Screening of neutralizing antibodies against the Junín pseudovirus and the detection of the cross-neutralization against the Machupo pseudovirus. (A) Schematic diagram of HIV-vectored Junín pseudovirus construction. (B) Neutralization of JUNV by all candidates was measured at concentrations of 0.1, 1, and 10 μg/mL. (C) Neutralizing curves of 18N18, 18N20-1, and 18N20-2 against HIV-vectored Junín pseudoviruses. Ch128.1 was used as a positive control. The initial concentrations of all candidates were 60 nM, followed by a three-fold serial dilution.
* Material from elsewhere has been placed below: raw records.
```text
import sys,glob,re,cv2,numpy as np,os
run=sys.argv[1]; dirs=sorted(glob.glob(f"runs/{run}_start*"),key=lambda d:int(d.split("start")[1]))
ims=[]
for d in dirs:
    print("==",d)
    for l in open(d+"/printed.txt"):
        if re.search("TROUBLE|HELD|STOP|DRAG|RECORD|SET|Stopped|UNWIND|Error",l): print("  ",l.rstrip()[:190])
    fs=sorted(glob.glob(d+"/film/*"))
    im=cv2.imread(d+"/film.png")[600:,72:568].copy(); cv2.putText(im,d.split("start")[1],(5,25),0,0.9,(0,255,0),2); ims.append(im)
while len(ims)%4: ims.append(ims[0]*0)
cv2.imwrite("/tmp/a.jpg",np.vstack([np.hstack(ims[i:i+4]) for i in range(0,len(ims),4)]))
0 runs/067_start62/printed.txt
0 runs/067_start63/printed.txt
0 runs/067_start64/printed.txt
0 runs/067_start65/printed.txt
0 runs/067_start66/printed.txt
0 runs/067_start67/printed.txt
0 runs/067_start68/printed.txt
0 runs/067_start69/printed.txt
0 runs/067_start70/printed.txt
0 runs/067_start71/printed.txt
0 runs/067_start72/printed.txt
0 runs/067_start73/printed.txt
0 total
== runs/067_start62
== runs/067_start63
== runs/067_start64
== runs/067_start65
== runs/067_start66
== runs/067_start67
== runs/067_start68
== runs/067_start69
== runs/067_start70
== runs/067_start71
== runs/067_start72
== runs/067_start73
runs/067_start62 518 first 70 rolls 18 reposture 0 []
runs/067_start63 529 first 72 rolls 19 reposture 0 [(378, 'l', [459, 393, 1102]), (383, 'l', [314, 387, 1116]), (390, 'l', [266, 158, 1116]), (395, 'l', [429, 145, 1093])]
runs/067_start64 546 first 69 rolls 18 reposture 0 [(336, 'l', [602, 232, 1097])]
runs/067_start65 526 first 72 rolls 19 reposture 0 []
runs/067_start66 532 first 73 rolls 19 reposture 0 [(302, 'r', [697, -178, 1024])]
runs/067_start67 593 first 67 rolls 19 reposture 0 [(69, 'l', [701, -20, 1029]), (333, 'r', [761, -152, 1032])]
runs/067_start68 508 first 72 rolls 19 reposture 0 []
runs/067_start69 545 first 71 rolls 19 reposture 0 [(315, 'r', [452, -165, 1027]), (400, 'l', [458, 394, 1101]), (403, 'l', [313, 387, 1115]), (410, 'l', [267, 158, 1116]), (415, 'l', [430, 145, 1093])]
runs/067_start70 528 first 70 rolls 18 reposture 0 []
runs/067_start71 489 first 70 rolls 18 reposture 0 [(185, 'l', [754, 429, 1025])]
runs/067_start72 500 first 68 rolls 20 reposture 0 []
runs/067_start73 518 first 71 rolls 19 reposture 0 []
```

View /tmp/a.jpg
Data are representative of at least two independent experiments. Means with SDs are shown. (D) Neutralization of candidates against recombinant VSV (vesicular stomatitis virus) expressing JUNV GP (rVSVΔG-eGFP/JUNV GPC). The candidates start at 5 μM, followed by a four-fold serial dilution. (E) Detection of the blocking of hTfR1-JUNV GP1 interaction using Bio-Layer Interferometry (BLI). hTfR1 was first loaded onto nitrilotriacetic acid (NTA) sensors, and then allowed to interact with 18N18, ch128.1, or buffer. The interaction of GP1-Fc with the bio-sensor was finally measured. (F) Cross-neutralization ability against Machupo pseudoviruses of 18N18 at concentrations of 0.1, 1, and 10 μg/mL were measured using the same methods of neutralization against JUNV. Data are presented as means with SDs. IC₅₀—half-maximal inhibitory concentration; GP1—glycoprotein 1.

Figure 5

Epitope analysis of 18N18. (A) Alignment of two JUNV GP1 crystal structures, 5EN2 and 5NUZ. (B) Alignment of JUNV GP1 and MACV GP1 crystal structures, 5EN2 and 3KAS. (C) Simulation of the JUNV GP1-hTfR1 complex. (D) Prediction of the interaction between 18N18 and hTfR1 using AlphaFold 3. (E) Alignment of the JUNV GP1-hTfR1 complex and the 18N18-hTfR1 complex. (F) Epitope analysis of 18N18 and JUNV GP1 against hTfR1. For (C–F), the structure or epitope of 18N18 is shown in blue, and that for JUNV GP1 is shown in pink. The orange epitopes in F represent the overlap between 18N18 and JUNV GP1 binding epitopes.